El Espíritu Santo en la vida de la Iglesia primitiva
1. La venida del Espíritu Santo el día de Pentecostés es un acontecimiento único, que sin embargo, no se agota en sí mismo. Al contrario, es el inicio de un proceso duradero, del que los Hechos de los Apóstoles sólo nos narran las primeras fases. Se refieren, ante todo a la vida de la Iglesia en Jerusalén, donde los Apóstoles, tras haber dado testimonio de Cristo y del Espíritu y después de haber conseguido las primeras conversiones, debieron defender el derecho a la existencia de la primera comunidad de los discípulos y seguidores de Cristo frente al Sanedrín.

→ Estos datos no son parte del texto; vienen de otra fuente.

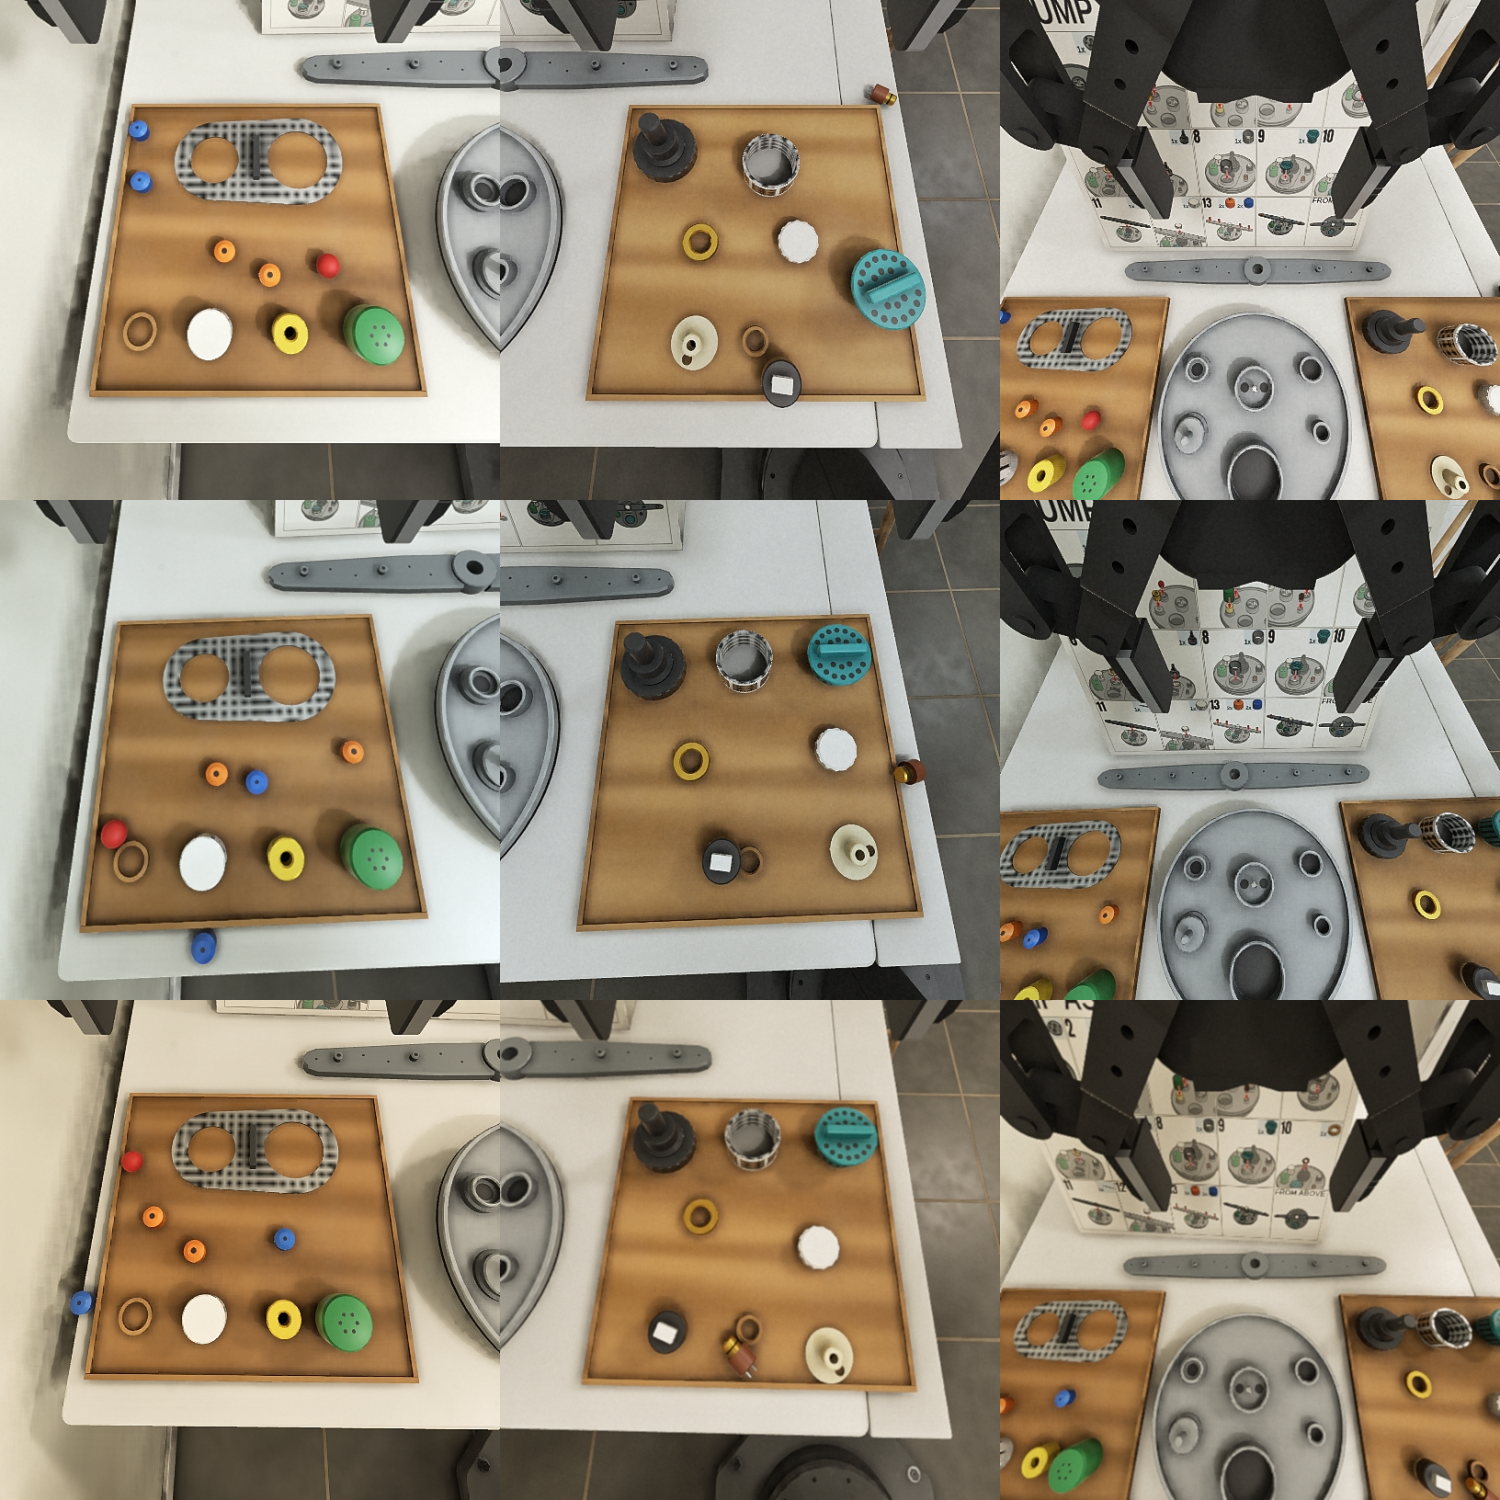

Los Hechos nos dicen que, también frente a los ancianos, los Apóstoles fueron asistidos por la misma fuerza recibida en Pentecostés: quedaron “llenos del Espíritu Santo” (cf., por ejemplo, Hch 4, 8).
Esta fuerza del Espíritu se manifiesta operante en algunos momentos y aspectos de la vida de la comunidad jerosolimitana, de la que los Hechos hacen una particular mención.
2. Resumámoslos sucintamente, comenzando por la oración unánime en que la comunidad se recoge cuando los Apóstoles, de vuelta del Sanedrín, refirieron a los “hermanos” cuanto habían dicho los sumos sacerdotes y los ancianos: “Todos a una elevaron su voz a Dios...” (Hch 4, 24). En la hermosa oración que nos refiere Lucas, los orantes reconocen el plan de Dios en la persecución, recordando cómo Dios ha hablado “por el Espíritu Santo” (4, 25) y citan las palabras del Salmo 2 (vv. 1-2) sobre las hostilidades desencadenadas por los reyes y pueblos de la tierra “contra el Señor y contra su Ungido”, aplicándolas a la muerte de Jesús: “Porque verdaderamente en esta ciudad se han aliado Herodes y Poncio Pilato con las naciones y los pueblos de Israel contra tu santo siervo Jesús, a quien has ungido, para realizar lo que en tu poder y en tu sabiduría habías predeterminado que sucediera. Y ahora, Señor, ten en cuenta sus amenazas y concede a tus siervos que puedan predicar tu Palabra con toda valentía” (Hch 4, 7-29).
Es una oración llena de fe y de abandono en manos de Dios, y al final de la misma se realiza una nueva manifestación del Espíritu y casi un nuevo acontecimiento de Pentecostés.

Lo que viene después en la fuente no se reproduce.